A 30-man armed SWAT team stormed a school in Illinois after a staff member accidentally called his wife from his pocket, causing her to believe that he was being held hostage. Officers…wearing riot gear and carrying automatic weapons searched Carlton Washburne School, Winnetka, for almost three hours after the woman, who has not been identified, called 911.

Joseph De Lopez, the local police chief, said the woman reported receiving a call from her husband in which she could hear muffled voices and believed he was being held captive by a man with a gun…

But while they were still searching the school, and the man’s distressed wife remained connected to his mobile phone and to 911, he returned home.

While driving back from work, he had called his wife by sitting on his mobile phone, which was in his back pocket, while he listened to hip-hop and talked to himself.
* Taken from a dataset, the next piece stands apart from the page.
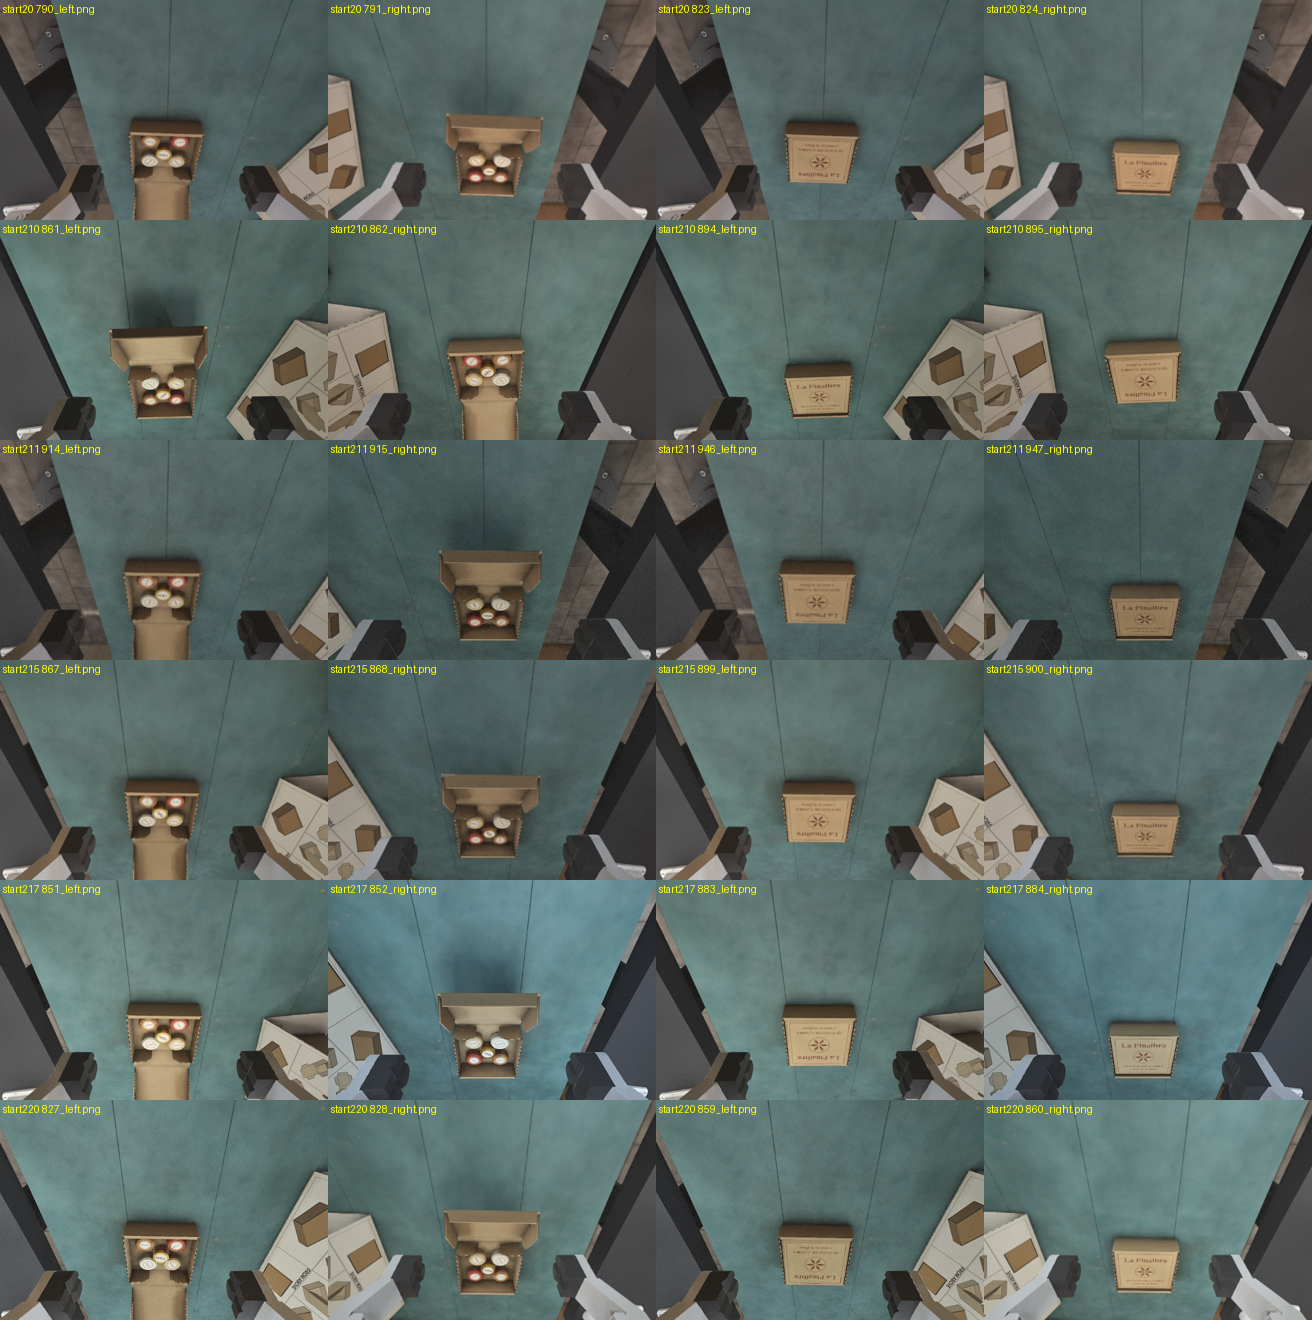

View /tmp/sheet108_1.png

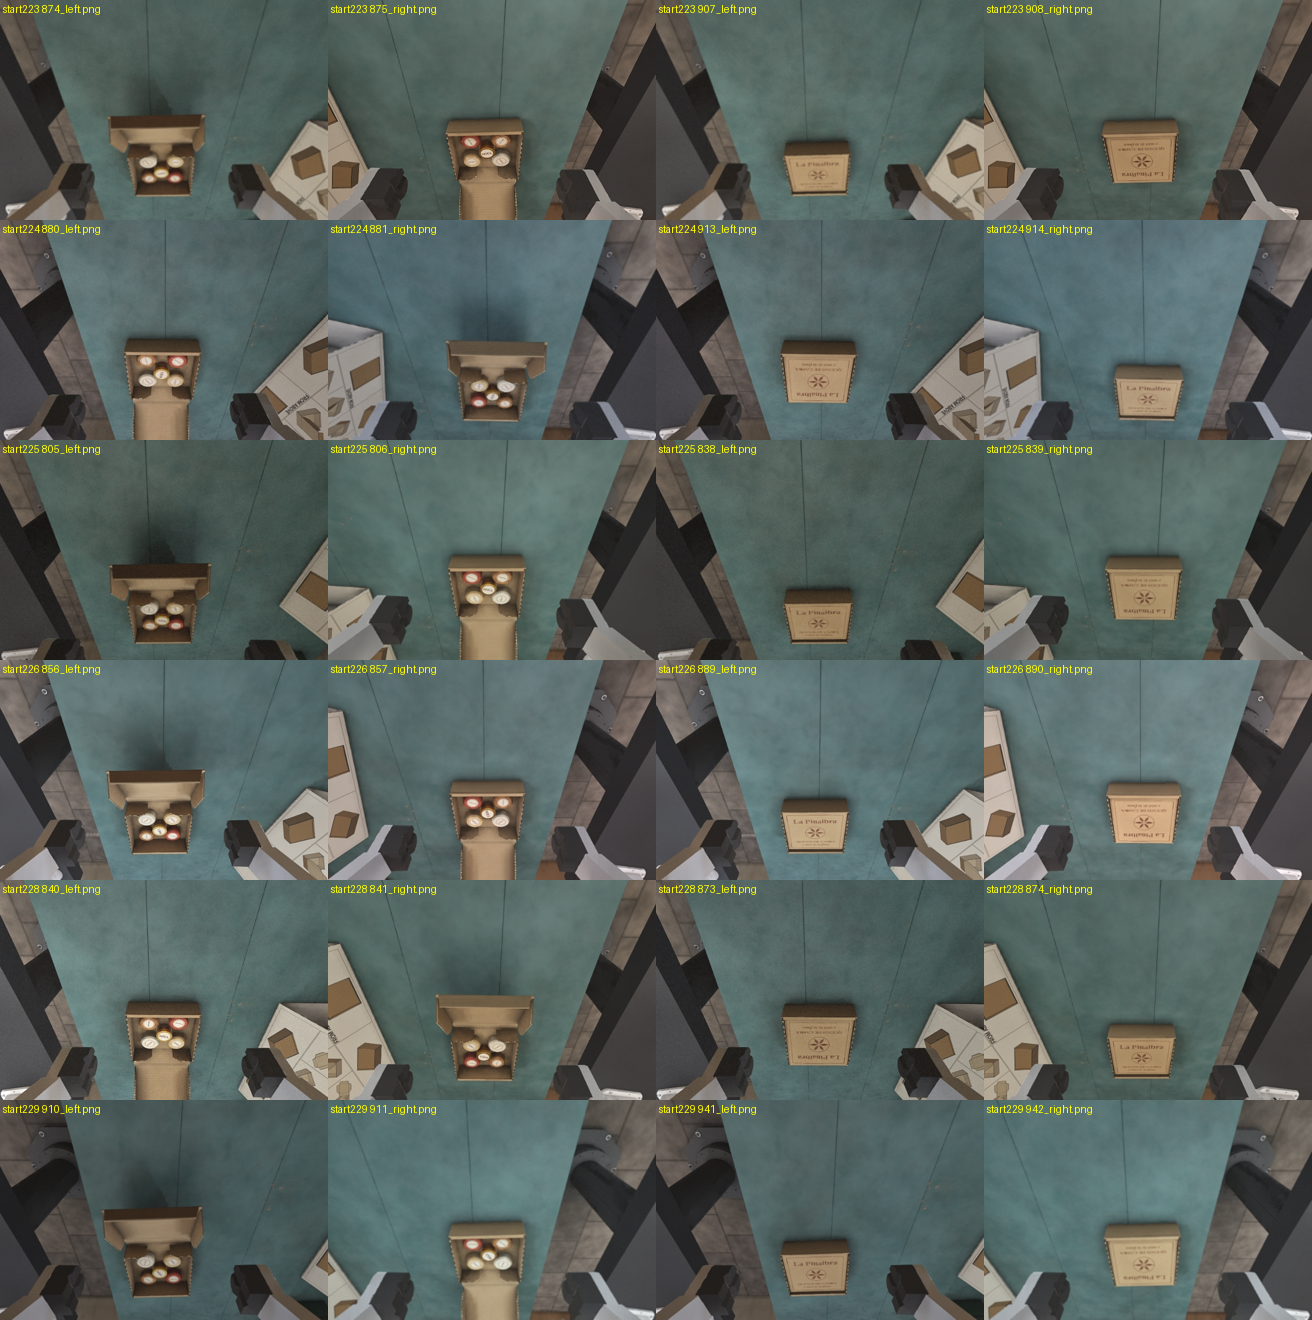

“His wife was the last number he’d dialled,” Chief De Lopez said.

Mark Friedman, the school district interim co-superintendent, explained that the music’s “gangster-like” lyrics had contributed to the woman’s concerns.

The police chief felt it still was a great training exercise. Let’s run him for Congress.




  1. McCullough says:

    If you hear something…call SWAT!

  2. The DON says:

    The police need to be re-trained

    How is it that no-one was tased?

  3. chuck says:

    How is it that he was able to leave the school while it was being searched by police in SWAT gear? (and presumably singing “Kill the po-lice, kill the po-lice…”).

  4. Animby says:

    Butt-dialed my mother once.Seventy eight years old and I woke her up at 3 am. Bought a butt-dial immune phone the next day.

  5. JimD says:

    SWAT – Keystone Kops Division !!!

  6. Steve S says:

    That’s it. We need to pass a constitutional amendment that bans all “hip” and/or “hop” music. It has no value in our society and causes nothing but problems.
    A few articles with the phrases “Think of the children” and “The terrorists will win” should get the ball rolling.

  7. rabidmonkey says:

    Someone immediately thinks the worst when faced with an unknown, whereas a little common sense would have solved it effortlessly. I think all this mass hysteria over terrorism is working up the average citizen into an unwarranted frenzy.
    When you are afraid, reason and common-sense take a back-seat. Janet Napolitano somehow thinks enticing us to all keep a watch out on our fellows citizens will work better in this frenzied environmental state-of mind. It would be hilarious if it weren’t so tragic.

  8. jescott418 says:

    Talk about paranoid. That’s the first thing she thought of was someone has taken hostages at her husband school?

  9. Skippy says:

    Nothing like good old American paranoia for a good news story.

  10. msbpodcast says:

    I’m with #2.

    Nobody tazed anybody?

    WTF is wrong with the cops out there in flyover land?

    What’s the point if nobody died?

    In NYC we don’t bother the cops unless there’s at least a body on the street.

  11. Pwuk says:

    Bang ‘er up! The dozy mare

  12. admfubar says:

    well thankfully he didnt fart or she would have said she heard shots fired!!! no telling what that swat team woulda done then.

  13. no lead in the pencil says:

    hmmm. and all these years I thought they were
    PUSH BUTTONS
    – but nope, they’re –
    BUTT PUSHONS

  14. deowll says:

    At last a police chief who can shrug and say, “It was just a mistake but no harm no foul. The boys needed the practice anyway.”